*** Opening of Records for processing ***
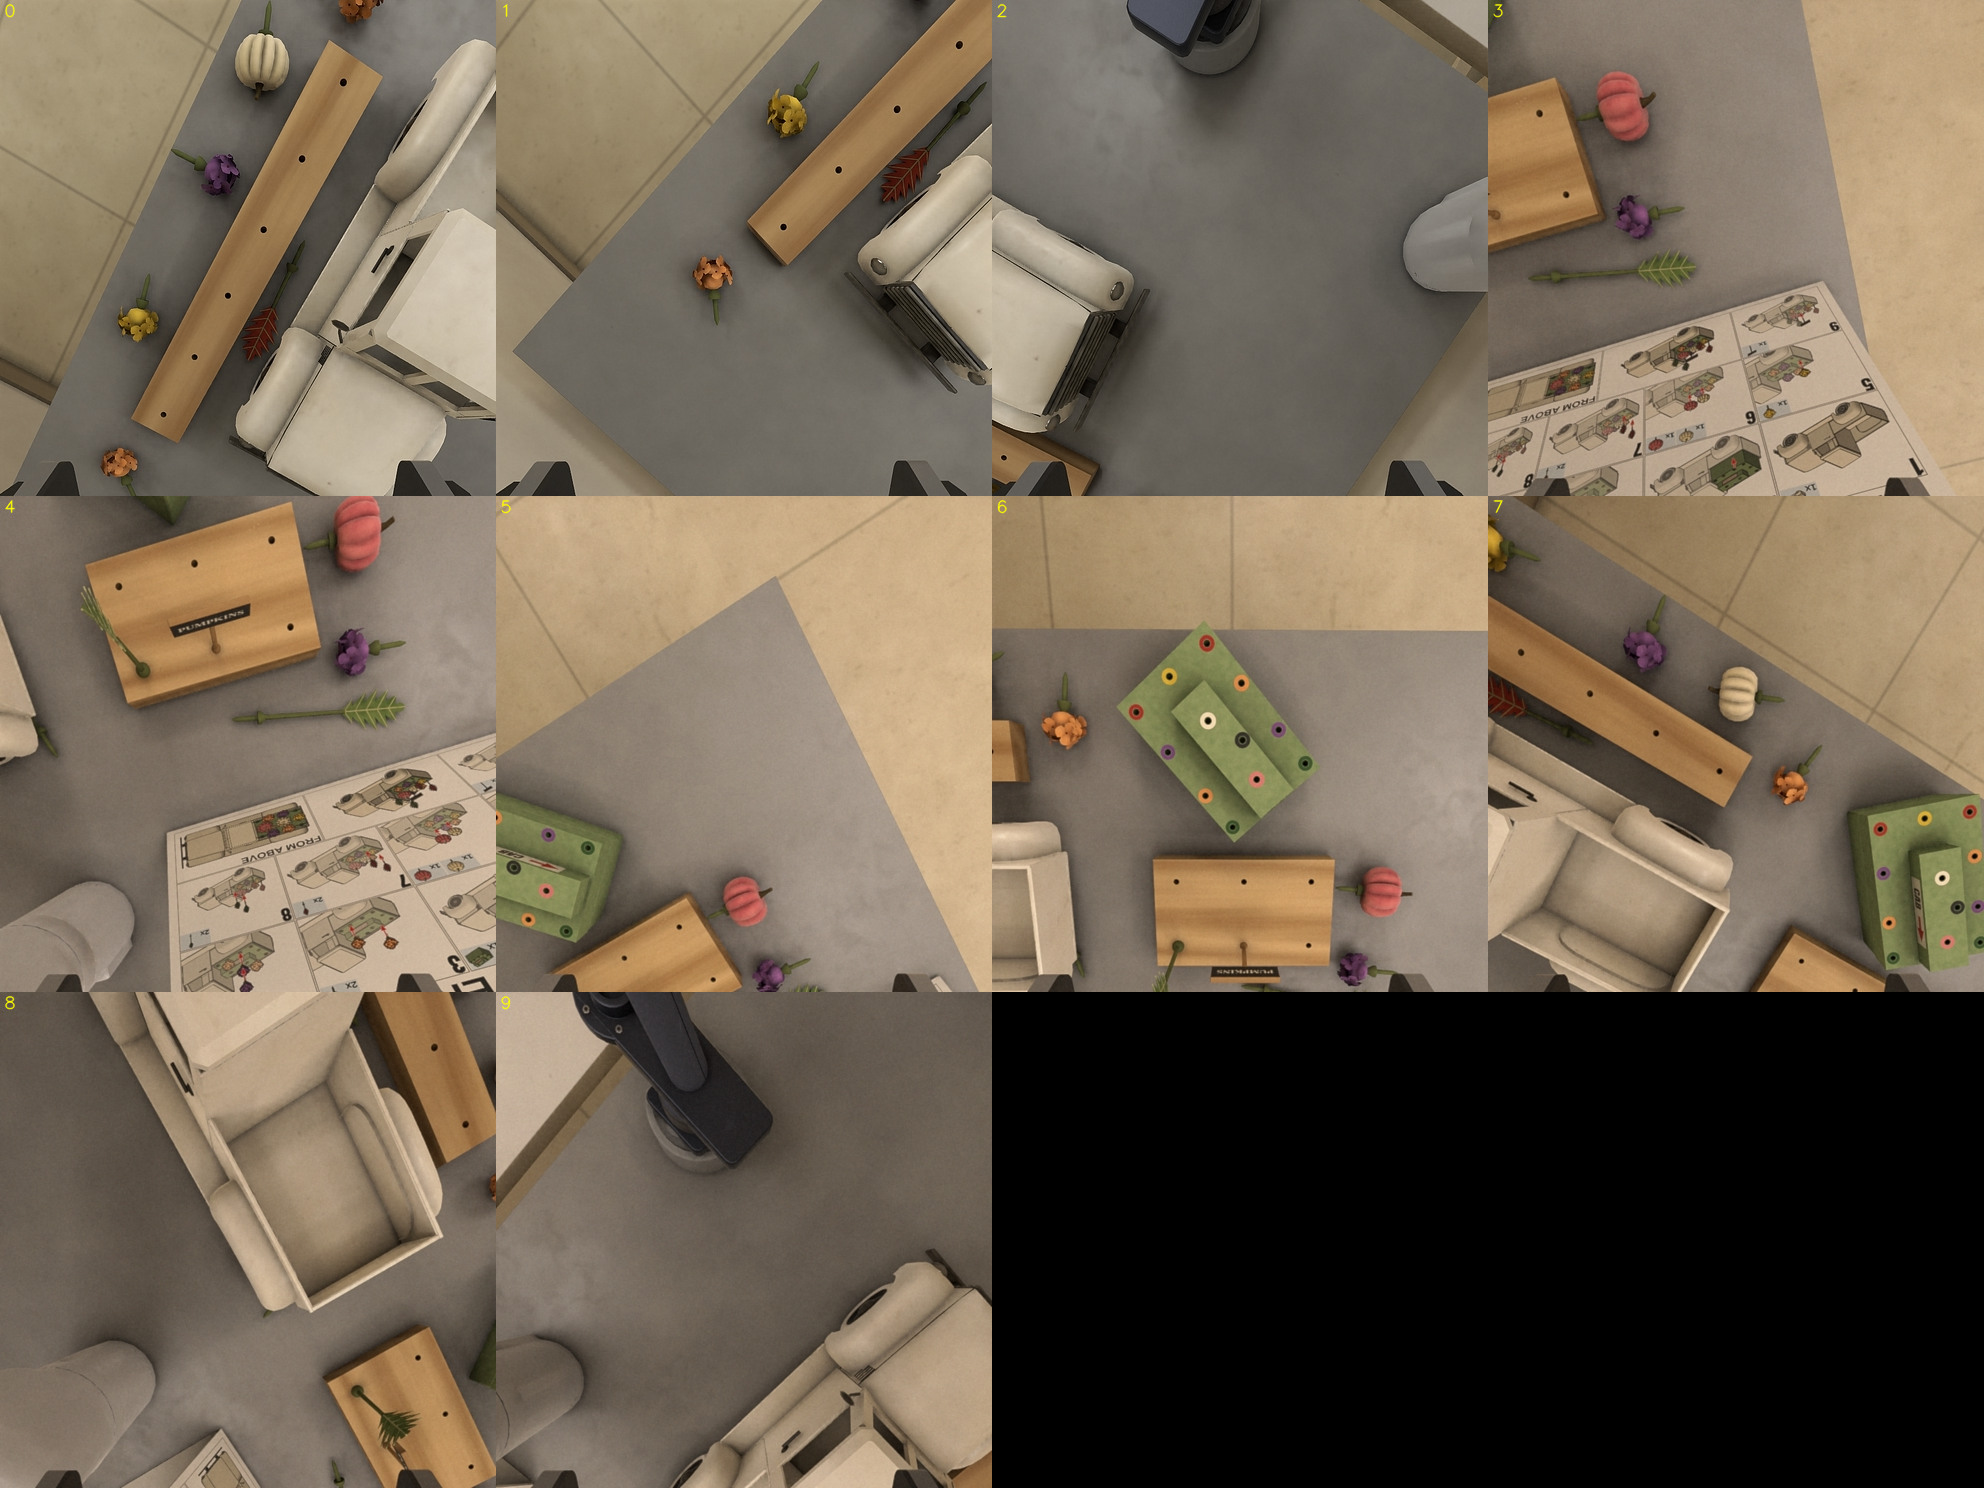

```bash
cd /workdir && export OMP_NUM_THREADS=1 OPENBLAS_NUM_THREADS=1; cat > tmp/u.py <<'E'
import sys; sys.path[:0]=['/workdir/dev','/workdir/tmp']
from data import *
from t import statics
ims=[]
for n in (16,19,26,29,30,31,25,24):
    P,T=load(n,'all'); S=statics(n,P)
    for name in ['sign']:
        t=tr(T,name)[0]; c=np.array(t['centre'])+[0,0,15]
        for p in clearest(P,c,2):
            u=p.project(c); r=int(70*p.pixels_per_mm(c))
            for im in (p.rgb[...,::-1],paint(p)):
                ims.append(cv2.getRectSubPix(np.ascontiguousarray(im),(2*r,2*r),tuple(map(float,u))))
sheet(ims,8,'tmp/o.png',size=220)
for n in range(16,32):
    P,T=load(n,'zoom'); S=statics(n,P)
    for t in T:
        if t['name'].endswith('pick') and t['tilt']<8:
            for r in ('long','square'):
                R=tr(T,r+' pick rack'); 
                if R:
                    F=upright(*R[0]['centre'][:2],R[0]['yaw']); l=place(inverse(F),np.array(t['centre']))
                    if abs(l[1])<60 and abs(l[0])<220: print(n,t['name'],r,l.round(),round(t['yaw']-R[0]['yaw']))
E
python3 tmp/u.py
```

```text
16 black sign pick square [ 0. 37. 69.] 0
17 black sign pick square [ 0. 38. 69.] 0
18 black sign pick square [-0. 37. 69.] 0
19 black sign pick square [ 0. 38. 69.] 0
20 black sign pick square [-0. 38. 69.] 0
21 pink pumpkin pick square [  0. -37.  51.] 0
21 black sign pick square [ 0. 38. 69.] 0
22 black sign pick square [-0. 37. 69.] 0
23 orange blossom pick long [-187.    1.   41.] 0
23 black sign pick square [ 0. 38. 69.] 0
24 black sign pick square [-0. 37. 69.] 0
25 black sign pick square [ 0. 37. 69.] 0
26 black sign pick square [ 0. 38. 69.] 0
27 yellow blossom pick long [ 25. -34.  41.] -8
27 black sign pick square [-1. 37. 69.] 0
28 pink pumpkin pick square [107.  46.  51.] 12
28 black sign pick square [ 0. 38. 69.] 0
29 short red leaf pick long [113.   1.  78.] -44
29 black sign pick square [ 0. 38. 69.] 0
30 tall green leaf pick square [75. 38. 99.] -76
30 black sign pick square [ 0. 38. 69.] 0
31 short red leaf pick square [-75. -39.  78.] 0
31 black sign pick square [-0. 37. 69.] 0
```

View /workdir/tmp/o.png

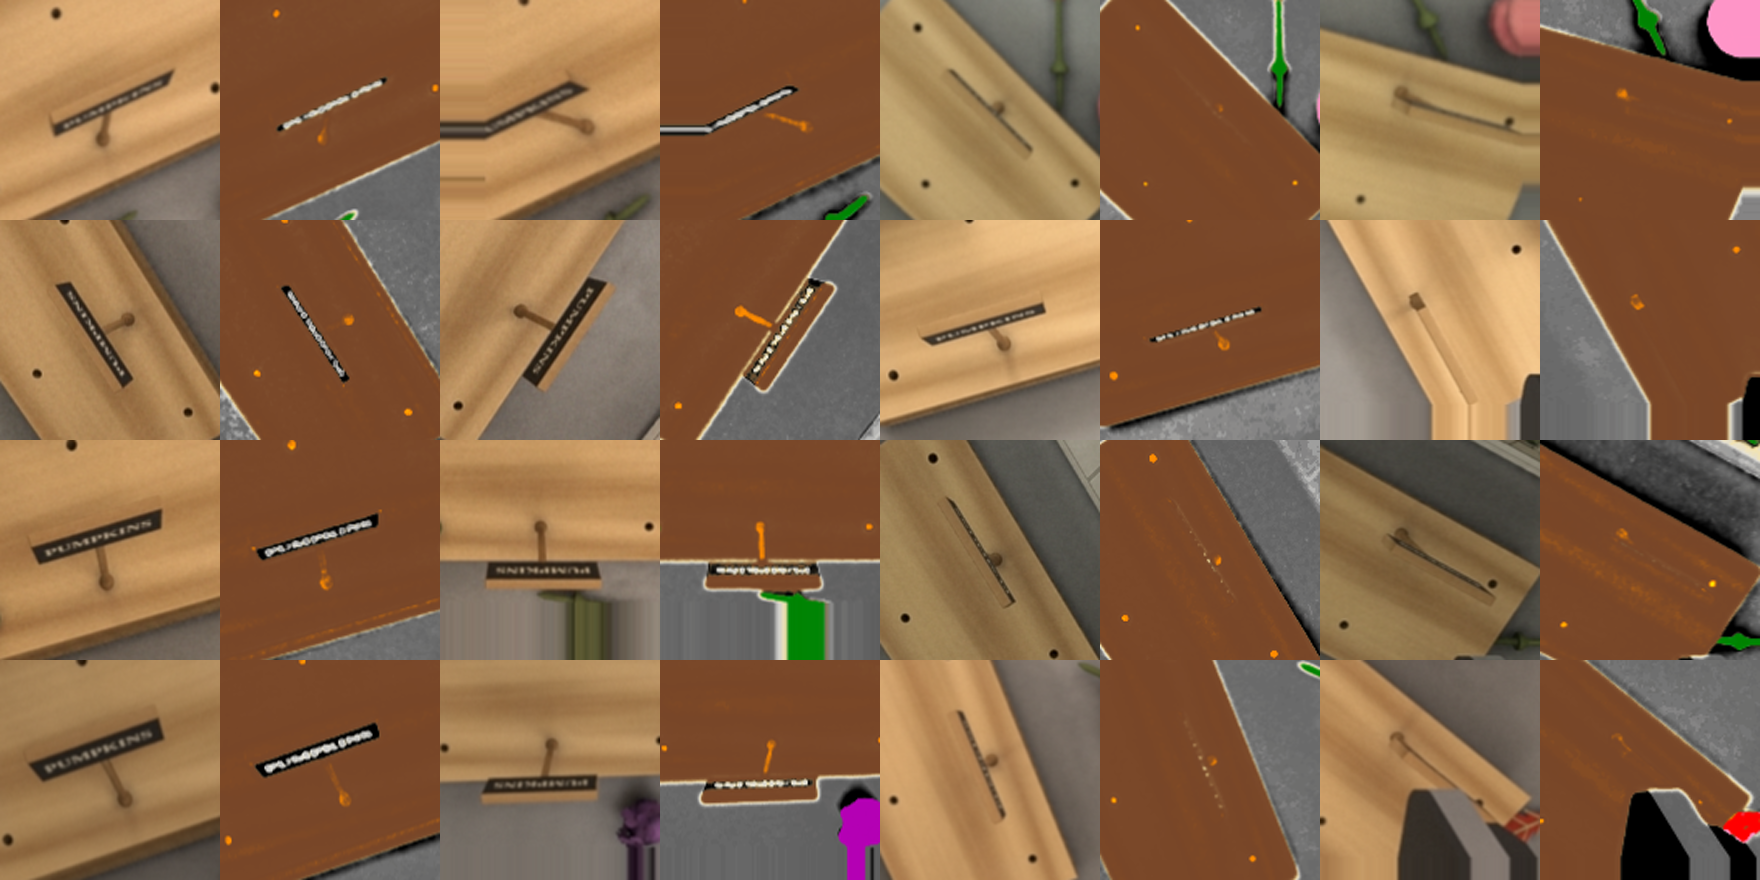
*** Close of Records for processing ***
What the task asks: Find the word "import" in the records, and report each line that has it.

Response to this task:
import sys; sys.path[:0]=['/workdir/dev','/workdir/tmp']
from data import *
from t import statics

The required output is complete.